De part et d'autre du Channel, les préoccupations concernant le Border Collie se rejoignent. Mandy Atterton comme Andréa Turner s'étendent sur le fléau des tares oculaires et souhaitent des contrôles plus rigoureux encore ; l'une et l'autre s'inquiètent des conséquences d'un mode de sélection. En France on a pratiqué autrefois sur nos races bergères des « concours itinérants > , sortes d'examens des aptitudes et du comportement du chien chez lui, sur son troupeau. L'intérêt de ce travail était de ne pas laisser la part trop belle aux seules stars des concours, d'élargir la base de sélection. Plus cette base se restreint et plus on a de chance de produire des chiens qui, comme le dit Mandy Atterton, sont incapables de supporter la pression d'un vrai travail et s'éclipsent dès que l'on hausse le ton. Pour un chien de berger, la couleur ou la longueur du poil n'ont pas d'intérêt, c'est du snobisme. Mais curieusement on retrouve le même genre de snobisme dans l'excès inverse lorsque l'on se refuse à considérer la morphologie (taille, profondeur de poitrine, reins...) comme un facteur aussi important que l'instinct de rassembler.


A quoi sert d'avoir un bon berger incapable d'efforts soutenus ?

Le Border Collie est une réussite de la nature et des bergers tout à fait exceptionnelle et qu'il faut préserver. La tâche des responsables dans toutes les instances cynophiles qui président à ses destinées est délicate, elle demande un certain sens de l'ouverture, de la tolérance et parfois du courage. En France, après la victoire d'un Border au championnat d'Europe d' agility, il devient évident que les données du problème vont se compliquer car la demande en chiens pour des disciplines ludiques pourrait bien augmenter très sérieusement. Or ceux-ci ne peuvent, ni ne doivent, être inscrits sur le même Livre des origines que les chiens d'utilité. Verrons-nous arriver en concours des utilisateurs d'un jour venus là pour obtenir la confirmation de leur chien et éventuellement s'amuser avec quelques brebis ?

Pour ma part, j'espère avoir fait comprendre aux citadins que le Border Collie est avant tout un berger, et qu'il est dans leur intérêt de respecter cet atavisme et de le protéger.

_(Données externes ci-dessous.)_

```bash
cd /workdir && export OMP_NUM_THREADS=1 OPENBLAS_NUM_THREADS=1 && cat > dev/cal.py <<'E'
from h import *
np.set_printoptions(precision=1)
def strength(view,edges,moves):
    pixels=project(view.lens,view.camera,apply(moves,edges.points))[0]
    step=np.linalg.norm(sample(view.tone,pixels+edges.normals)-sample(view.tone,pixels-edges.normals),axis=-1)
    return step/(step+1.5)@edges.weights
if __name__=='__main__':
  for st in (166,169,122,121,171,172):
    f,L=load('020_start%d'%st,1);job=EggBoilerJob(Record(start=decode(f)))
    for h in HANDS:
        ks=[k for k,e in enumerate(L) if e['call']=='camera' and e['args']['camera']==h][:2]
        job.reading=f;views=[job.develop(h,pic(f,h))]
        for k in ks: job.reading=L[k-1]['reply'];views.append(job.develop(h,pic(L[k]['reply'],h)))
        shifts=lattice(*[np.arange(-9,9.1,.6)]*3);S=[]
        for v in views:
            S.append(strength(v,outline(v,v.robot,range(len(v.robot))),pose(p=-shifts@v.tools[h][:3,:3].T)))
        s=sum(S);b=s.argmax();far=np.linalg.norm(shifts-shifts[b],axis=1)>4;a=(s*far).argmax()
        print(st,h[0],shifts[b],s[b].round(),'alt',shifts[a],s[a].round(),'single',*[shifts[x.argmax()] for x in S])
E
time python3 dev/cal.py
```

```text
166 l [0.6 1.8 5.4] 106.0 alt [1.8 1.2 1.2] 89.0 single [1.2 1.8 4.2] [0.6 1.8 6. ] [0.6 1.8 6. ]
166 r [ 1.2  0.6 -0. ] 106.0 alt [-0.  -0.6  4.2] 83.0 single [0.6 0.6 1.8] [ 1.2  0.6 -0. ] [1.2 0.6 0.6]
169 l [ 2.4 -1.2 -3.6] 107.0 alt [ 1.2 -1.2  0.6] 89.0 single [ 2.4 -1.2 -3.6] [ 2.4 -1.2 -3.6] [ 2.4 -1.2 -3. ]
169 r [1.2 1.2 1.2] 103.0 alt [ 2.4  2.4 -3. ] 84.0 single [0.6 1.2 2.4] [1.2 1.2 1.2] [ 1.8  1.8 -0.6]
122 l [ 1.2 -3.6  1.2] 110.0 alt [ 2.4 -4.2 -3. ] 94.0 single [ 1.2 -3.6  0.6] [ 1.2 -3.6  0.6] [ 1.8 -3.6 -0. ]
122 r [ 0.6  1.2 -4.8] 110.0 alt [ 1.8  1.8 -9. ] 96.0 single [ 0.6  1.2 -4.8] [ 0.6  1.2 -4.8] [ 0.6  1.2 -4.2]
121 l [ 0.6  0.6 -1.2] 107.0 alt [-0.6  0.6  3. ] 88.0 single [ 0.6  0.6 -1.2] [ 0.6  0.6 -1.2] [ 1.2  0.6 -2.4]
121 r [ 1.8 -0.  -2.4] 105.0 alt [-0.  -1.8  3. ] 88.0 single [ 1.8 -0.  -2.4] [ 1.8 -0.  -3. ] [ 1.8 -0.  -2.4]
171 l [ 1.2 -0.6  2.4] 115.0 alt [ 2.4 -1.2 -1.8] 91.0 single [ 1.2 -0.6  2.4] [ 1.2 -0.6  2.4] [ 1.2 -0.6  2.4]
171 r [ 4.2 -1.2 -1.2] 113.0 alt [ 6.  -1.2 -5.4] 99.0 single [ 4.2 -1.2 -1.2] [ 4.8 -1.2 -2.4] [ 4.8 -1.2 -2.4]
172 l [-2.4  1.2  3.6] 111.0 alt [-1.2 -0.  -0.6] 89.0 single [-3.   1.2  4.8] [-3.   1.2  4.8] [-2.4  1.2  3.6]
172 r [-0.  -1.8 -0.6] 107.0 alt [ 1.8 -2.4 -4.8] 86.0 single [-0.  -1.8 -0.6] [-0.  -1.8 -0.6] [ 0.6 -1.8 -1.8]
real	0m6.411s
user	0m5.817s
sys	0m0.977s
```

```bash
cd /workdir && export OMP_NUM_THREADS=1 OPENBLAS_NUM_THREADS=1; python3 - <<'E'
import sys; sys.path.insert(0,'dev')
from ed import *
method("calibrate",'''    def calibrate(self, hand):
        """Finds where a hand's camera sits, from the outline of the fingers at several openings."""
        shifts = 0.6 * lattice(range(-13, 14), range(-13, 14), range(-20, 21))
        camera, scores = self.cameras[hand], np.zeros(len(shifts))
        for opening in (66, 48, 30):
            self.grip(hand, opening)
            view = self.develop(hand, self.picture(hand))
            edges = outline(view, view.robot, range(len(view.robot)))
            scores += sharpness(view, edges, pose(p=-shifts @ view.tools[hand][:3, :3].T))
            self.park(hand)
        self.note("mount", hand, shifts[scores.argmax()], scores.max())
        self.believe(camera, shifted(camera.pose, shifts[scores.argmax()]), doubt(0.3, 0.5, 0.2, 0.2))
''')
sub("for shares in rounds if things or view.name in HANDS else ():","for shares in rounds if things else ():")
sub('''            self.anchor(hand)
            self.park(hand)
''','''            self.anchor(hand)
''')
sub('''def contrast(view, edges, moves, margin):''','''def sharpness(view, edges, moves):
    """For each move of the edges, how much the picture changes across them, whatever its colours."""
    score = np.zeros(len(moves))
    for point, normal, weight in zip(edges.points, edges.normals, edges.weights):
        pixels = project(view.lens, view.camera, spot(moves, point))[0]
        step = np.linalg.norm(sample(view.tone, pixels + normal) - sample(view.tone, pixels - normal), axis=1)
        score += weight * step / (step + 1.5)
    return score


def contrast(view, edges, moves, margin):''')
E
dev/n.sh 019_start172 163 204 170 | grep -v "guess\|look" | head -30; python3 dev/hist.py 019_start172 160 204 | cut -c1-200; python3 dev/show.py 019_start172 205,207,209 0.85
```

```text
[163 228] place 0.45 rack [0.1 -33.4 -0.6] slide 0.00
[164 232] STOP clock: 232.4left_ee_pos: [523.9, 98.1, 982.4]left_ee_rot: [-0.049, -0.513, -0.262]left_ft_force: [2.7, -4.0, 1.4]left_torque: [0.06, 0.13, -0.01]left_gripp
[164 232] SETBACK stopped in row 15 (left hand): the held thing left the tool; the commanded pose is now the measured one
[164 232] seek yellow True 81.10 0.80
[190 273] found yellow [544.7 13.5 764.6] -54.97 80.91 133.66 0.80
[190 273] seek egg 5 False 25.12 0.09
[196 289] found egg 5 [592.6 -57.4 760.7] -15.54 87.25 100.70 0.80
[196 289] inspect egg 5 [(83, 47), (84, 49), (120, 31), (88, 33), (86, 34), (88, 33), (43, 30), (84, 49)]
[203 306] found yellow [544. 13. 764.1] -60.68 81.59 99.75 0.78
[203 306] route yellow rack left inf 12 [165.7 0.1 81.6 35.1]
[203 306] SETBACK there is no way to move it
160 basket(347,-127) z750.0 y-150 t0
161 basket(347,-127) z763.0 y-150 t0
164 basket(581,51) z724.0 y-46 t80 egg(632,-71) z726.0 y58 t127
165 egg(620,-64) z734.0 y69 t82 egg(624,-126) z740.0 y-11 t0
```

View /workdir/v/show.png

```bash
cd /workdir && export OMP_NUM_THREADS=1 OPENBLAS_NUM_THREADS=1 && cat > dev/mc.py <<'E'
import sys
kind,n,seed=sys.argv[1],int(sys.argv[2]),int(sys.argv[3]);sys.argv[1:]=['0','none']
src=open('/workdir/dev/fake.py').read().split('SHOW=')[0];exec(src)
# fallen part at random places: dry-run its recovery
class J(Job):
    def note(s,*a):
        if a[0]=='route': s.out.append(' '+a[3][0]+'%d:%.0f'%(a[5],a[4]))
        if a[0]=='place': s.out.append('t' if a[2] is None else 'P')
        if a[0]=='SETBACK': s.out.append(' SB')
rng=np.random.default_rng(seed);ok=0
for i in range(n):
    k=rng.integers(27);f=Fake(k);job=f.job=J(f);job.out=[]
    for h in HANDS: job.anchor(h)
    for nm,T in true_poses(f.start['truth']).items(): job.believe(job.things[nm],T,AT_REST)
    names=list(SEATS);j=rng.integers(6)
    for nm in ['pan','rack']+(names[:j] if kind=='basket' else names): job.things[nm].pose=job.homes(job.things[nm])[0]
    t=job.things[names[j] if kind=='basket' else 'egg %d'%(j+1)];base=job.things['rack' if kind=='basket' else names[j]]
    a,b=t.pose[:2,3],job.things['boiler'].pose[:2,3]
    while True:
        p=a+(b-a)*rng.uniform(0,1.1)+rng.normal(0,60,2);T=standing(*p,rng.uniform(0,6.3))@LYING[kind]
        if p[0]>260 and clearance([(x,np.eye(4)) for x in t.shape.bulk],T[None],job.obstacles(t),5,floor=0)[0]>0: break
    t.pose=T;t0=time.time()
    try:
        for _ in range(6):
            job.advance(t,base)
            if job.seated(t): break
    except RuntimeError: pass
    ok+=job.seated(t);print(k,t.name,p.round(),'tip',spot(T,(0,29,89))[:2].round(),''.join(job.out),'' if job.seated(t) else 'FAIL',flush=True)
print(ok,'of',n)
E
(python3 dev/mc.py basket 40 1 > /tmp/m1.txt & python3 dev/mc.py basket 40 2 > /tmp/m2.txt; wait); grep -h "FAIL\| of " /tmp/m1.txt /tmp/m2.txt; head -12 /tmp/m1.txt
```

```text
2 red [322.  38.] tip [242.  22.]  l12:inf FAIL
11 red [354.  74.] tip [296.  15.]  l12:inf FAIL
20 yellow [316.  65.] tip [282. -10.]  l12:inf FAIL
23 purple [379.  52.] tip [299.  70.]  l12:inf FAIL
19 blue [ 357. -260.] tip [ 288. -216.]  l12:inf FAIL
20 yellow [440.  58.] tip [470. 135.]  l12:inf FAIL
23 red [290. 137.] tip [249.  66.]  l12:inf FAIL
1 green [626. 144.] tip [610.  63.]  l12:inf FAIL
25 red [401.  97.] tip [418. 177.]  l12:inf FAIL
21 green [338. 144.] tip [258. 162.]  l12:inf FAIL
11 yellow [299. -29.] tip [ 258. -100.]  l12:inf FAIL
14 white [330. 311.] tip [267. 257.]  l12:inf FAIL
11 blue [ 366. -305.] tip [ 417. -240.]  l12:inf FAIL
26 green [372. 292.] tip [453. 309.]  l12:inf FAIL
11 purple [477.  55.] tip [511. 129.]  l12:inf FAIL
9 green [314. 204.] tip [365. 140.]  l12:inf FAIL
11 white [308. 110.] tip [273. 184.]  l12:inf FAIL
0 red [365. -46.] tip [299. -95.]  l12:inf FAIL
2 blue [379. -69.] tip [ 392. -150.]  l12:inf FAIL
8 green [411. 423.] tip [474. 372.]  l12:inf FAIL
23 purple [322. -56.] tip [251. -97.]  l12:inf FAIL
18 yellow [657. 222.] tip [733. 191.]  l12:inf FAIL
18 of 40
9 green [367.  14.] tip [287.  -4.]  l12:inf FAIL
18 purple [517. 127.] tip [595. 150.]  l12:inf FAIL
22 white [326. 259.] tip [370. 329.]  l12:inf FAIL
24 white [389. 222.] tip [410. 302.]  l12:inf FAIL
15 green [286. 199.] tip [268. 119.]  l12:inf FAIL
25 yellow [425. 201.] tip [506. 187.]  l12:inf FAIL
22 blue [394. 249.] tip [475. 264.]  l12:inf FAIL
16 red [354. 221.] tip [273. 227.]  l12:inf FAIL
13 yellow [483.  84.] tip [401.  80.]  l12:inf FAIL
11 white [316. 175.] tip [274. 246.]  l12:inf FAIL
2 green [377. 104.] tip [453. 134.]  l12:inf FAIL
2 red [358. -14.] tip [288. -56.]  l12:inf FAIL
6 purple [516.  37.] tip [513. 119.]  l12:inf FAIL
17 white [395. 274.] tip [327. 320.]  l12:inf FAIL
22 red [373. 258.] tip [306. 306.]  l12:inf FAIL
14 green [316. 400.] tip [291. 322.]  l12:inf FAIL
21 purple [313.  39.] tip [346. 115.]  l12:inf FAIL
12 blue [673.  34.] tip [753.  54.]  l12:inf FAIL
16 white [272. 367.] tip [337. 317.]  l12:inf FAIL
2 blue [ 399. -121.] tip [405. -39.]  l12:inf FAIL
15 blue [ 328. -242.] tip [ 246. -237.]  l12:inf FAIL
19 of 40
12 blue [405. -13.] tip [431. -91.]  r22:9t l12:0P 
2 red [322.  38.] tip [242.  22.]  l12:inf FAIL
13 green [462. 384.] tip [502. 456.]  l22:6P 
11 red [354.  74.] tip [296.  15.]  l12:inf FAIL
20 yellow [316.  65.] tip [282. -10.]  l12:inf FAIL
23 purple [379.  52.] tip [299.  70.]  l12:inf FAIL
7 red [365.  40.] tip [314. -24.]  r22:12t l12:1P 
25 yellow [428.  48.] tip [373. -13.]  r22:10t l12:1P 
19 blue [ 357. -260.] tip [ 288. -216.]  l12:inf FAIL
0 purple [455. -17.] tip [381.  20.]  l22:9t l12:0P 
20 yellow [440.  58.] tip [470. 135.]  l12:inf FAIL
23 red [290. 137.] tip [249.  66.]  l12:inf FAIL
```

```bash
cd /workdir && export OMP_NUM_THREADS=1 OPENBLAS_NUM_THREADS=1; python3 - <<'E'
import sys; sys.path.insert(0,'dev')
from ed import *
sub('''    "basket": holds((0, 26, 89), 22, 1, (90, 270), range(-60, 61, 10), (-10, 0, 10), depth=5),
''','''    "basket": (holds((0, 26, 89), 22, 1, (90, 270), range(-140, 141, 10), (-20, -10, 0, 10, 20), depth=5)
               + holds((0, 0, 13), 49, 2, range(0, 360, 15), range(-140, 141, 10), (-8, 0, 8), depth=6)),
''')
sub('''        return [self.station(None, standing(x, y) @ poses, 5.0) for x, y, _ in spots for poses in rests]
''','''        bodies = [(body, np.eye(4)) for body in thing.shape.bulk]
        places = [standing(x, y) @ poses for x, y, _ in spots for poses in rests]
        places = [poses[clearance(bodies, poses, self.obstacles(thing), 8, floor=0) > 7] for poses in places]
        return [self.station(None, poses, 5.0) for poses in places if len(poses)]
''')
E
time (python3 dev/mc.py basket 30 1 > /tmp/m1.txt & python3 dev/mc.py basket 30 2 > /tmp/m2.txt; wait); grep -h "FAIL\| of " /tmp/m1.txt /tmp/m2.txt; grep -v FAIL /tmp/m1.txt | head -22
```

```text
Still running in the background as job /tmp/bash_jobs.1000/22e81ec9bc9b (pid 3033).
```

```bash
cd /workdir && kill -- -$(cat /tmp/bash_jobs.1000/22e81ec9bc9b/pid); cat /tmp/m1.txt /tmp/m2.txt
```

Le principe de sélection appliqué à cette race depuis toujours selon un seul critère, l'aptitude au travail sur troupeau, en a fait ce qu'il est aujourd'hui : un chien de travail, beau et qui peut être polyvalent. On a vu ce que pouvait donner une sélection axée sur des détails non pertinents ou dispersée dans plusieurs directions.
Qui trop embrasse mal étreint... En quelques années, des races ont vu disparaître complètement leurs instincts pour n'en garder que des traces inexploitables, sans compter diverses tares. Il n'est peut-être pas si souhaitable, comme on le croit en GrandeBretagne, de se donner la polyvalence comme objectif. En France, la confirmation, basée sur un test de travail, doit rester ce qu'elle est, mais ce n'est là qu'un aspect d'une sélection saine. Le dépistage des maladies congénitales doit être entrepris très sérieusement et l'inscription à titre initial doit être ramenée à des proportions plus raisonnables.

Le Border Collie est à un tournant de son histoire. Il est parfaitement vain de continuer à ignorer les utilisations de cette race dans d'autres disciplines ou dans certains "sport" tout en vendant d'un air dégouté des chiots à leurs adeptes. Il faudra tôt ou tard accorder un statut à ces autres Borders Collie.

Le modèle britannique avec ses trois registres séparés prévaudra-t-il?
Quel meilleur exemple que celui du pays d' origine de cette race pourrions-nous trouver, qui garantit aux souches bergères leur maintien, aux autres leur reconnaissance grâce à une totale indépendance?